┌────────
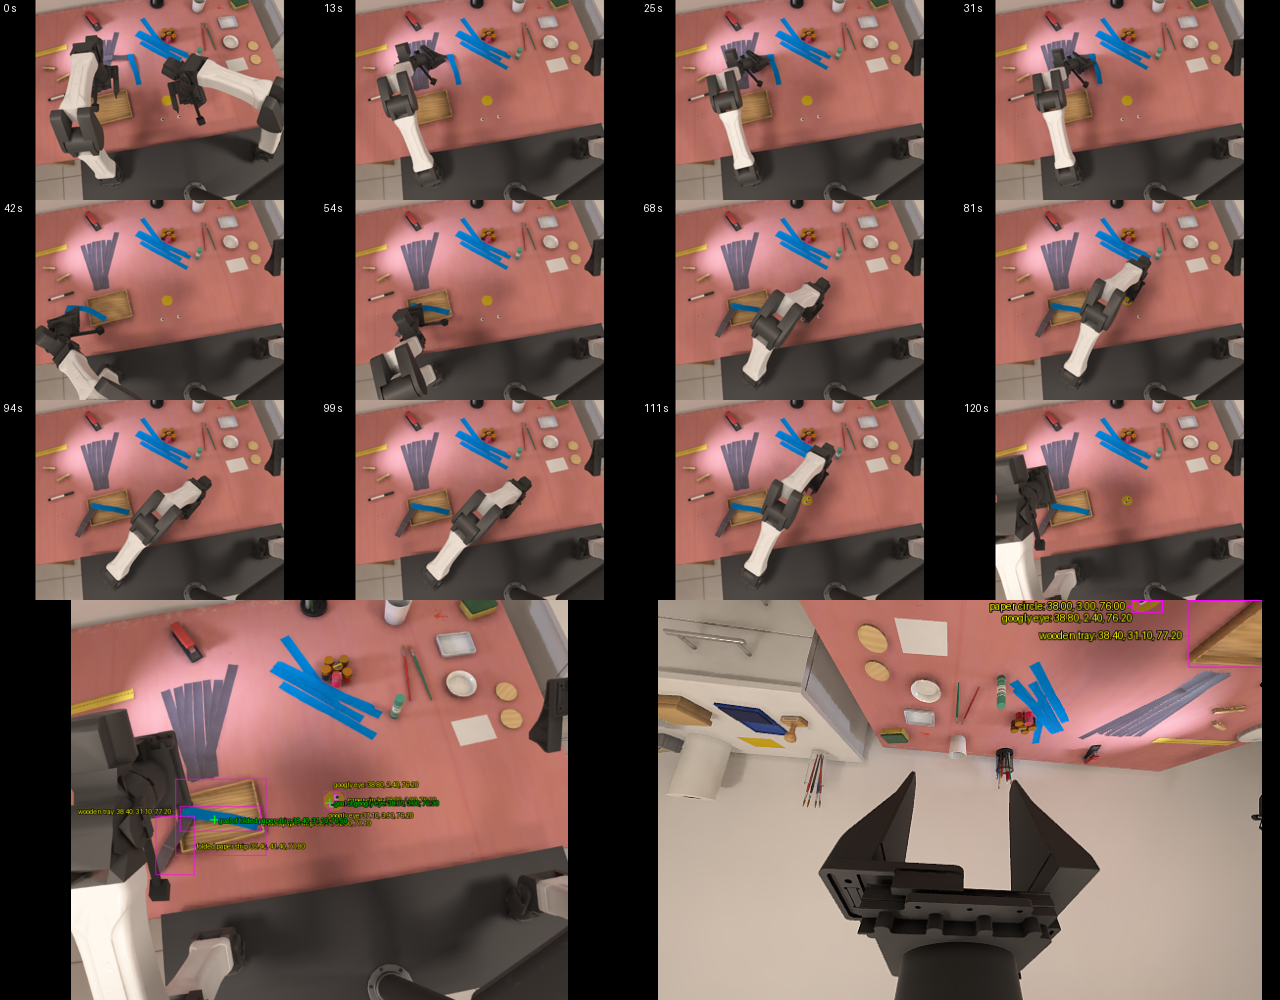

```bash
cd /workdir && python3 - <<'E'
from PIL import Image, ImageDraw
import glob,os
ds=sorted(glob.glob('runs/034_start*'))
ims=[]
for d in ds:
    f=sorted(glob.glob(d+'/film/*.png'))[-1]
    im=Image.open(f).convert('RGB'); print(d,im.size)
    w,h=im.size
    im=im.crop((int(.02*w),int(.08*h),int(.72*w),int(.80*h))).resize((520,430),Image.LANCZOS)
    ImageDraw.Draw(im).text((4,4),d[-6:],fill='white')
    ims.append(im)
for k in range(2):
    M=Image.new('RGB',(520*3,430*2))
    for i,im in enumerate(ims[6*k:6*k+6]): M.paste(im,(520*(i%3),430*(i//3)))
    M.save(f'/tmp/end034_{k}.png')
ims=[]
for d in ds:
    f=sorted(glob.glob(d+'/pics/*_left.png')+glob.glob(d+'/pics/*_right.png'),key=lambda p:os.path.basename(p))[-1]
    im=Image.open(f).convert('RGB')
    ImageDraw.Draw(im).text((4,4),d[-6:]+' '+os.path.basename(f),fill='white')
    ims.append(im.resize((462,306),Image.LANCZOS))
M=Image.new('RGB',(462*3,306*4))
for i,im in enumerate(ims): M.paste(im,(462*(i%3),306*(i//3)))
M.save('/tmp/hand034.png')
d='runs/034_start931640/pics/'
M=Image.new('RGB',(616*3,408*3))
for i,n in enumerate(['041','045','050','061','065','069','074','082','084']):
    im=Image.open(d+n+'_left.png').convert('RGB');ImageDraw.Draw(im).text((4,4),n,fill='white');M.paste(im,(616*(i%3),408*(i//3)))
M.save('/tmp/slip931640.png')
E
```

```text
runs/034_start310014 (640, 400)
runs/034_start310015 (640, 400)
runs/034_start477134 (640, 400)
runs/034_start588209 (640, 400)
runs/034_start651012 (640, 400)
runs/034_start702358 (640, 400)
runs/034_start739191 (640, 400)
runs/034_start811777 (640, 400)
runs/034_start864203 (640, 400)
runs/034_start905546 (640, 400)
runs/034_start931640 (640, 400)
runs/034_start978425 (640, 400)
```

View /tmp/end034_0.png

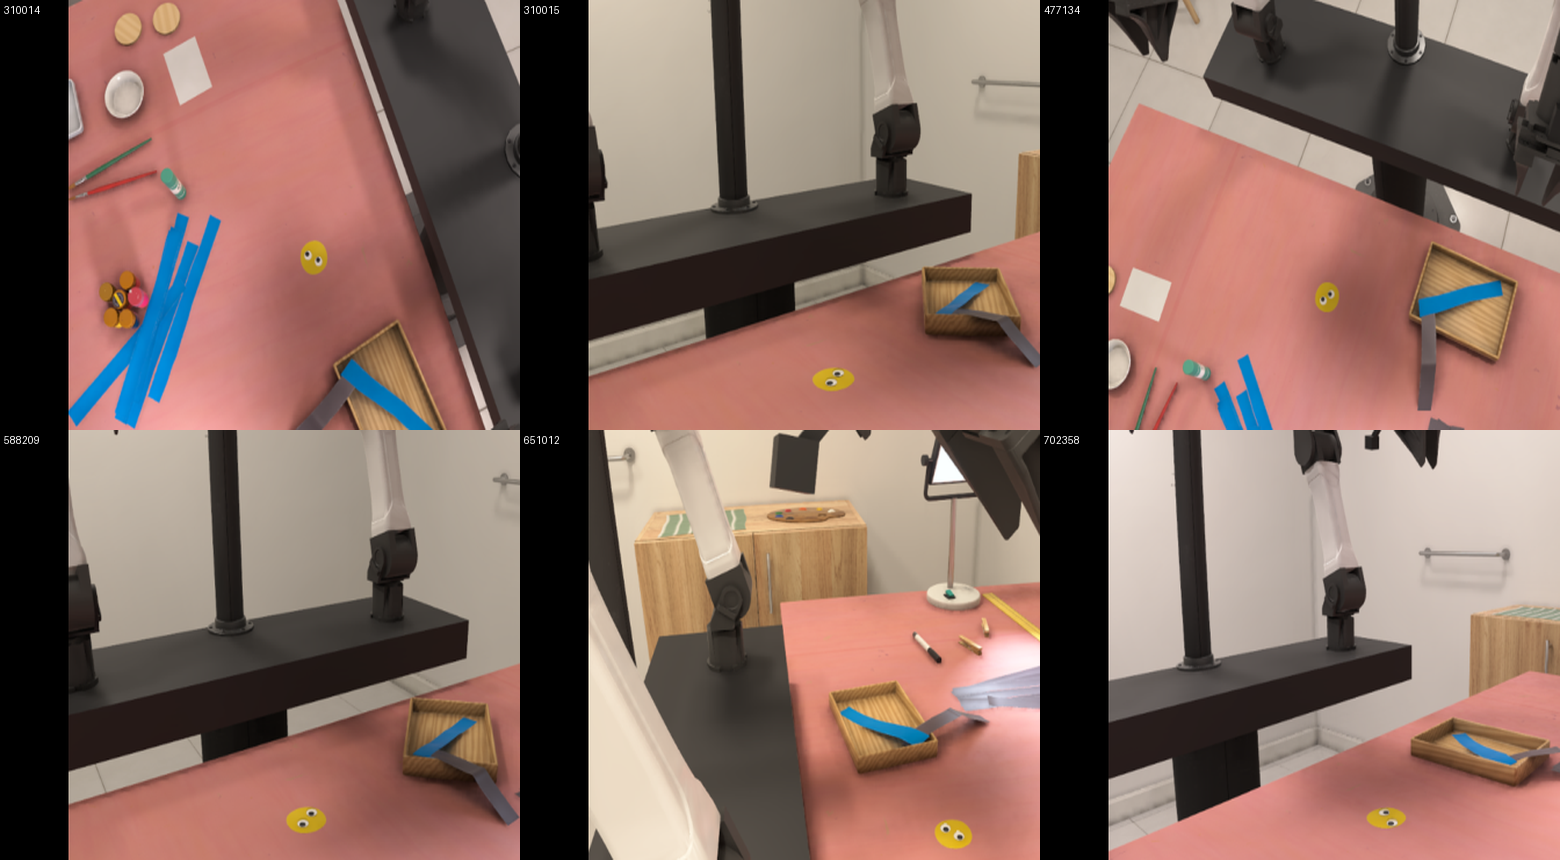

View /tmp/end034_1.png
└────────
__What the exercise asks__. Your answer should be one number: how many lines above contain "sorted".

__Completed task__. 3